The difference between Eisenman’s Hebrew  “the nasi ha Edda” and Igbo “Ndi nachi Edda” is the presence of the imprecative “ha”. To an outsider they are very the same, but to an Igbo Nigerian, there is something wrong with that translation. In proper Igbo language ‘ha’ which is a definite article meaning ‘of’  is not at all necessary to make even meaning to verb ‘nachi’ as a verb before Edda. This is all due to another imprecative ‘na’ before Edda, so ‘ha’ and ‘na’ in the same process of a sentence is like a repetition.

Secondly, the word ‘si’ in Igbo is much the same as ‘shi’ and can be used as ‘Chi’ depending on what you intend to achieve; in terms of verb and noun. The degree to which these things matter is best described in the verb use of the word ‘si’ used as a doing word, for instance the dependent clause ‘nachi Edda’  is much the same as ‘nasi Edda’ in Hebrew and may be used in describing a certain form of leadership. The second part of Chi is a noun used for ‘God’ or in adoration of ‘lord’ .

You see Robert Eisenman is also a master in Hebrew language, especially Biblical Hebrew. Like our introdcution, Eisenman Robert is in fact a professor Emeritus of ancient history with enabled emphasis on Ancient Jewish studies and history. Yet his translation of this short aspect of Hebrew language falls shy of standard Hebrew property from Nigerian Igbo scale of measure. You can see that he  translated the clause “leaders of community” word for word, which is why the ‘ha’ was stuck in middle of the sentence when it is not necessary. The ‘nachi Edda’  is the exercised version of the Hebrew dialectic.

It is possible that ‘leaders of the community’ would across to us like sounds from its old cursive form, and would be represented first in English, before its meaning in Hebrew. It is now clear to me that Robert Eisenman, who I thank God for, probably translated those Qumran scripts based on words that he knew and do know well. He does not seem to be a recent speaker of the Qumran Hebrew, which in all estimate was the intellectual Hebrew of Spanish Jewry and is believed to have been lost after 1492. 

This is where Igbo language as a language falls into and if enough emphasis is placed on the language, Nigerian Igbo language can be found to be useful in helping to further the translation of the Qumran script. That will go a long way to eliminate the duplicity in translation of the kind discovered in the Eisenman sentence.  A more accurate form of Hebrew is not fully possible without Igbo language.
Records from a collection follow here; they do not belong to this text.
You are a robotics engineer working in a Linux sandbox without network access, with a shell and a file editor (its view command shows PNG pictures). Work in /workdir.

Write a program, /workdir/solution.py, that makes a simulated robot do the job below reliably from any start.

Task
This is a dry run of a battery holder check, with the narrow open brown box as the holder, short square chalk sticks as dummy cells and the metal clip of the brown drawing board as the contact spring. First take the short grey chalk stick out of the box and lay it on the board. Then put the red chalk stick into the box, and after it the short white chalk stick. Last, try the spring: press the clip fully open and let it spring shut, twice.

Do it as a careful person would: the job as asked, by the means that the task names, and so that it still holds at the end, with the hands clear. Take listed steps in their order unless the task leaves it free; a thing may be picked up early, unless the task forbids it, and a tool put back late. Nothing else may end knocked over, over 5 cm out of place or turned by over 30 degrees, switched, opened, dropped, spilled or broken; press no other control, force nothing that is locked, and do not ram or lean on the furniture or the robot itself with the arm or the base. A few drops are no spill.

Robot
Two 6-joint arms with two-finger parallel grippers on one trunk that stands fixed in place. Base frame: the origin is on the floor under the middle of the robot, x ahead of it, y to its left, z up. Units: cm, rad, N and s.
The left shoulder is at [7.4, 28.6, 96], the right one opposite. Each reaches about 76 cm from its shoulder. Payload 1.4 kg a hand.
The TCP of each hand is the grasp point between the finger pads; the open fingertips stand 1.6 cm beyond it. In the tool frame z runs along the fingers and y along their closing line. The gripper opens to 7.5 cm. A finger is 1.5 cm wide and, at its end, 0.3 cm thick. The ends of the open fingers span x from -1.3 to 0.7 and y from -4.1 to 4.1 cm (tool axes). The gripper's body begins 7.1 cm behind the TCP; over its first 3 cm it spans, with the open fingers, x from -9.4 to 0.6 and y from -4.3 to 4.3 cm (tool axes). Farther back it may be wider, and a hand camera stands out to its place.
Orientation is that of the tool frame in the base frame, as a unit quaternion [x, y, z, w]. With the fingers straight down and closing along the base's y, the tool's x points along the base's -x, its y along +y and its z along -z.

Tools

There is what we might Sukkat in Hebrew which refers to ‘camp’, but in Igbo we have Nsukka as a village outside what is now Enugu, on the boundary  with  Anambra. There is no mistake in the name since we know that Nsukka in Igbo was a military camp from time to time, especially in the trespasses of Muslim Fulani heading East.

In Eisenman’s translation of certain different clause “Arisei gu>o” , we begin to undertstand what is lies beneath his trademark interpretation, on the condition that he loosely translated “Arisei O gu> as “violents ones to the gentiles”. The translation from cursive form to worded form of Hebrew was conducted backwards, in essence, Eisenman could not have easily avoided the presence of words that make sense as part of a statement, words whose meaning is part of the whole and not of thier essence. These words are Okay under normal language circumstances but in terms of expression these words like ‘ha’, which are no more than definite articles are given a new meaning on thier own. 

The old Hebrew is written right to left but the order of its presentation of speech is understood left to right. This singular infraction is the reason why Hebrew language is difficult to capture in its actual form and would be treated in my upcoming book. The Igbo language can now be written and understood left to right but this is not naturally so, it is only due to very proactive impressions of German Bible society’s approach to African langauges in 1880-1888 to Igbo. Thier formulars if anything to go by were set to accomodate the changing dynamics of a spoken language entering a written world.

The reason why current Igbo language is any different from that of thier ancestors is because of this translation from oral form to written form, where some words in Igbo were given the (a,e,i,o,u) vowels in its front, used to engineer the Gloithis of thier deep voice. But this is not a permanent situation since some Igbo words do really begin with a vowel, but most Igbo words begin with a consonant not a vowel. For instance, “Arisa Ogu ro Arisa Ogwu” in history was a warrior from Nkporo who founded Nkpolo-ogwu. But from Eisenman’s translation we can say, that “Arisa Ogwu” referred to Merceneries from Nkporo possibly fighting for Igbo people of what is now Anambra state. Arisa Ogwu cannot be a human being rather a coalition led by Nkporo people of Abia. 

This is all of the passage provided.